Among the 14 other mosquito species we identified during our study (Table 1) and those previously described in Madagascar (Grjebine 1957, 1966, Fontenille 1989), five species, Cx pipiens, Cx poicilipes, Cx. tritaeniorhynchus, Cx.univittatus, and Mansonia uniformis, were previously found to be naturally infected by RVFV in Madagascar and/or in other countries (EFSA 2005). These five species were not found infected in our study. However, their role in the transmission of RVFV in Madagascar cannot be ruled out. Questions remain on the implication of mosquito species we did not collect during the RVF outbreaks in Madagascar in 2008–2009, especially species from the genus Aedes and in particular from the subgenera Neomelaniconion and Aedimorphus, previously described in Madagascar (Fontenille 1989, Fontenille and Rodhain 1989). Some are known to be RVFV vectors in Africa, that is, Ae. circumluteolus, Ae. palpalis, and Ae. dalzieli (Fontenille et al. 1998, EFSA 2005). These species could have played a role in the Malagasy RVF outbreak foci, but because we trapped mosquito during the night we might have a bias in our sampling because Aedes species are daytime feeders.

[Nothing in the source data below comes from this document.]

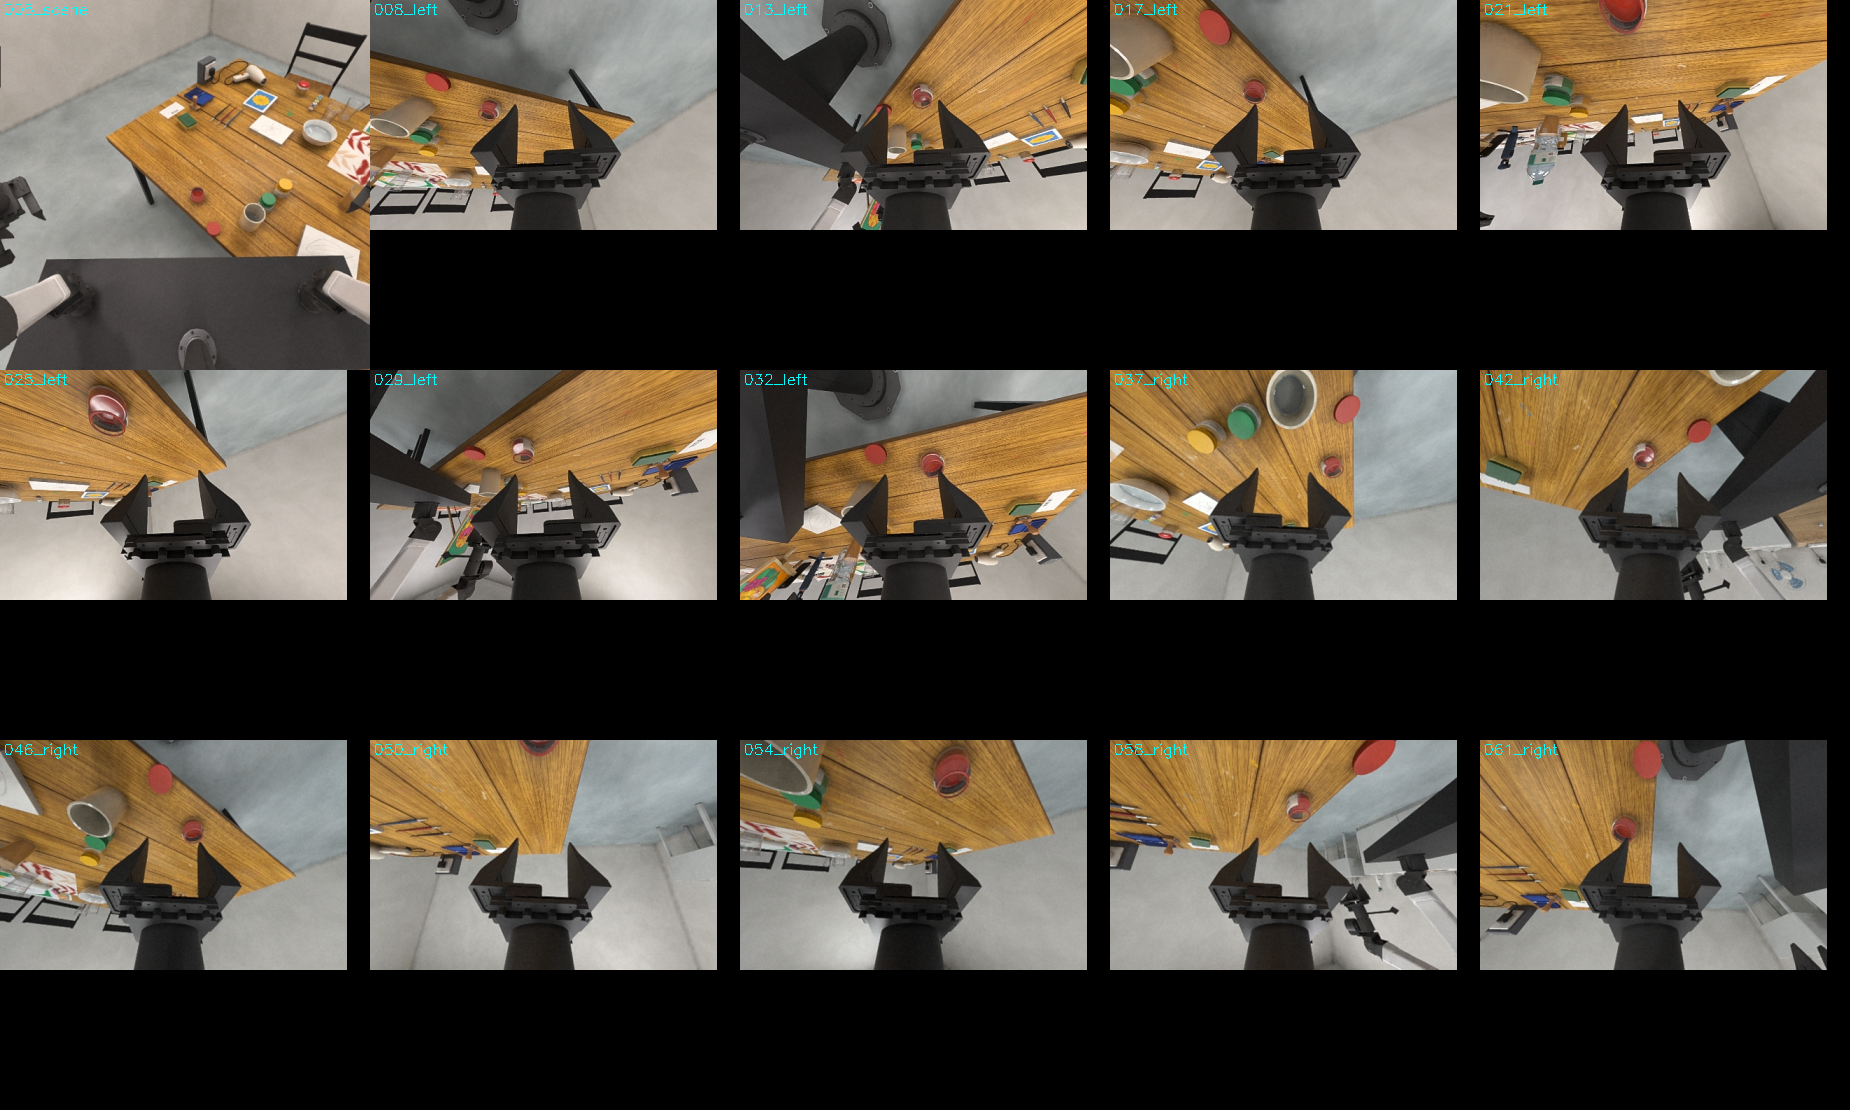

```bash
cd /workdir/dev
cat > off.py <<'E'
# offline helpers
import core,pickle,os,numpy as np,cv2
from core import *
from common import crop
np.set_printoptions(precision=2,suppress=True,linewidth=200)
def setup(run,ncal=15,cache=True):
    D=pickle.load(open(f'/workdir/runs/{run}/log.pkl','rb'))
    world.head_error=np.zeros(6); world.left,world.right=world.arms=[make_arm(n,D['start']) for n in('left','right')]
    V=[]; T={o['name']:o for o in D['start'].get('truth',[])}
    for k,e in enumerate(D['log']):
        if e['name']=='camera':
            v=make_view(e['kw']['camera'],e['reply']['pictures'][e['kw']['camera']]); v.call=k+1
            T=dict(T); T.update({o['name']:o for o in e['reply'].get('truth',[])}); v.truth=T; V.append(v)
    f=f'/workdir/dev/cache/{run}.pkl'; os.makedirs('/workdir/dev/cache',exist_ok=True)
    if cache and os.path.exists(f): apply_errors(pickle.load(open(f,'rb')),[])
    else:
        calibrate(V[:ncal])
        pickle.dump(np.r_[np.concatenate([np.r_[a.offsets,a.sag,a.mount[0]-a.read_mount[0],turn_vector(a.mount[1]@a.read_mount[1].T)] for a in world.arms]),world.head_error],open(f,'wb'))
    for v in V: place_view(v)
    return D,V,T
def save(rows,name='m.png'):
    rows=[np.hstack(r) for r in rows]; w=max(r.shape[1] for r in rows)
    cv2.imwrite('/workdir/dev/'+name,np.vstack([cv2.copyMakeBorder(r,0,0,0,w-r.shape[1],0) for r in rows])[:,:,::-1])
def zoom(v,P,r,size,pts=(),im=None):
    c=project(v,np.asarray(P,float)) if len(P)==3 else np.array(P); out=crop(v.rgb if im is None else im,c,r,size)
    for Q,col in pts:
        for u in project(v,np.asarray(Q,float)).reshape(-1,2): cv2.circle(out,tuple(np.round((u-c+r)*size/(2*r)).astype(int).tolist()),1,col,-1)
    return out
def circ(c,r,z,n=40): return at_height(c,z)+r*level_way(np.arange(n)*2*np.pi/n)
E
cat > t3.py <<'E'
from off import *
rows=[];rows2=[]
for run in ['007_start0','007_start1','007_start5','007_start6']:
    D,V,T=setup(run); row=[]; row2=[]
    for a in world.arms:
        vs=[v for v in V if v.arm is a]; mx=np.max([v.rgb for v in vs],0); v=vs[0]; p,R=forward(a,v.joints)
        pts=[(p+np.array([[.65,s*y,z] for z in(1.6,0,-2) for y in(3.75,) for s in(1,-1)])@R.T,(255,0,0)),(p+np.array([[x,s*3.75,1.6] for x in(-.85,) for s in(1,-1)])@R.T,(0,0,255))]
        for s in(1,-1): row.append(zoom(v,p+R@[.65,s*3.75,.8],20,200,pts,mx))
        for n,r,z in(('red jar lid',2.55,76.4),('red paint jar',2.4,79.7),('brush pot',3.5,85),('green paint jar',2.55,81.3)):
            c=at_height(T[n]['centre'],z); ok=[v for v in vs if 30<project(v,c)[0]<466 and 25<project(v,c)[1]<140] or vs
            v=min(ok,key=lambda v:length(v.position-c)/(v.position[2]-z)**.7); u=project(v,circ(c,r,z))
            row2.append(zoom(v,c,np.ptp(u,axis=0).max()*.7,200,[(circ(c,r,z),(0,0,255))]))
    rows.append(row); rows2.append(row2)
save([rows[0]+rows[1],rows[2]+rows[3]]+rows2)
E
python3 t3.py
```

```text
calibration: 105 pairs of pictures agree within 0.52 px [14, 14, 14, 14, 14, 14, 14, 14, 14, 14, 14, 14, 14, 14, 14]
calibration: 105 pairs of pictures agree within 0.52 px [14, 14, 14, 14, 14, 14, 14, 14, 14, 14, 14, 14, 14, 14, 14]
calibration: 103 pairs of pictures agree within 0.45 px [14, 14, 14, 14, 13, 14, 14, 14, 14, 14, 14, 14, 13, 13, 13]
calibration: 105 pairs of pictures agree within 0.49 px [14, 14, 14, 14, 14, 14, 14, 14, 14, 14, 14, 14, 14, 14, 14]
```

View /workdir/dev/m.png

Nevertheless, taken together that (1) the most abundant species we collected at three study sites were An. coustani, An. squamosus, and Cx. antennatus and (2) the close genetic relationships between the RVFV strains we obtained from mosquitoes, cattle, and humans of the same area, we can reasonably conclude that these mosquito species were potential vectors for RVFV in the epizootic of 2008/2009 in the Haute Matsiatra Region of Madagascar. Clearly comprehensive studies of the three mosquito species An. squamosus, An. coustani, and Cx. antennatus, including geographical distribution, habitat preference, genetic structure of the population, vector competence, and vertical transmission of the RVFV, are essential. The knowledge gained would lead to better prevention and control of RVF outbreaks in Madagascar.
Footnotes
Acknowledgments
The authors thank the medical and veterinary staff in the districts of Fianarantsoa I, Fianarantsoa II, and Ambalavao within the Haute Matsiatra Region. The authors also thank Manfred Weidmann (Institute of Virology, University of Göttingen, Göttingen, Germany) for providing RVFV transcript RNA, Amadou A. Sall (Institut Pasteur, Dakar, Senegal) for providing the mouse RVFV immune ascitic fluid, and all the residents of the various neighborhoods for their contribution to this study. This study was supported by the Institut Pasteur de Madagascar and the Food and Agriculture Organization of the United Nations, Antananarivo, Madagascar.
Disclosure Statement
No competing financial interests exist.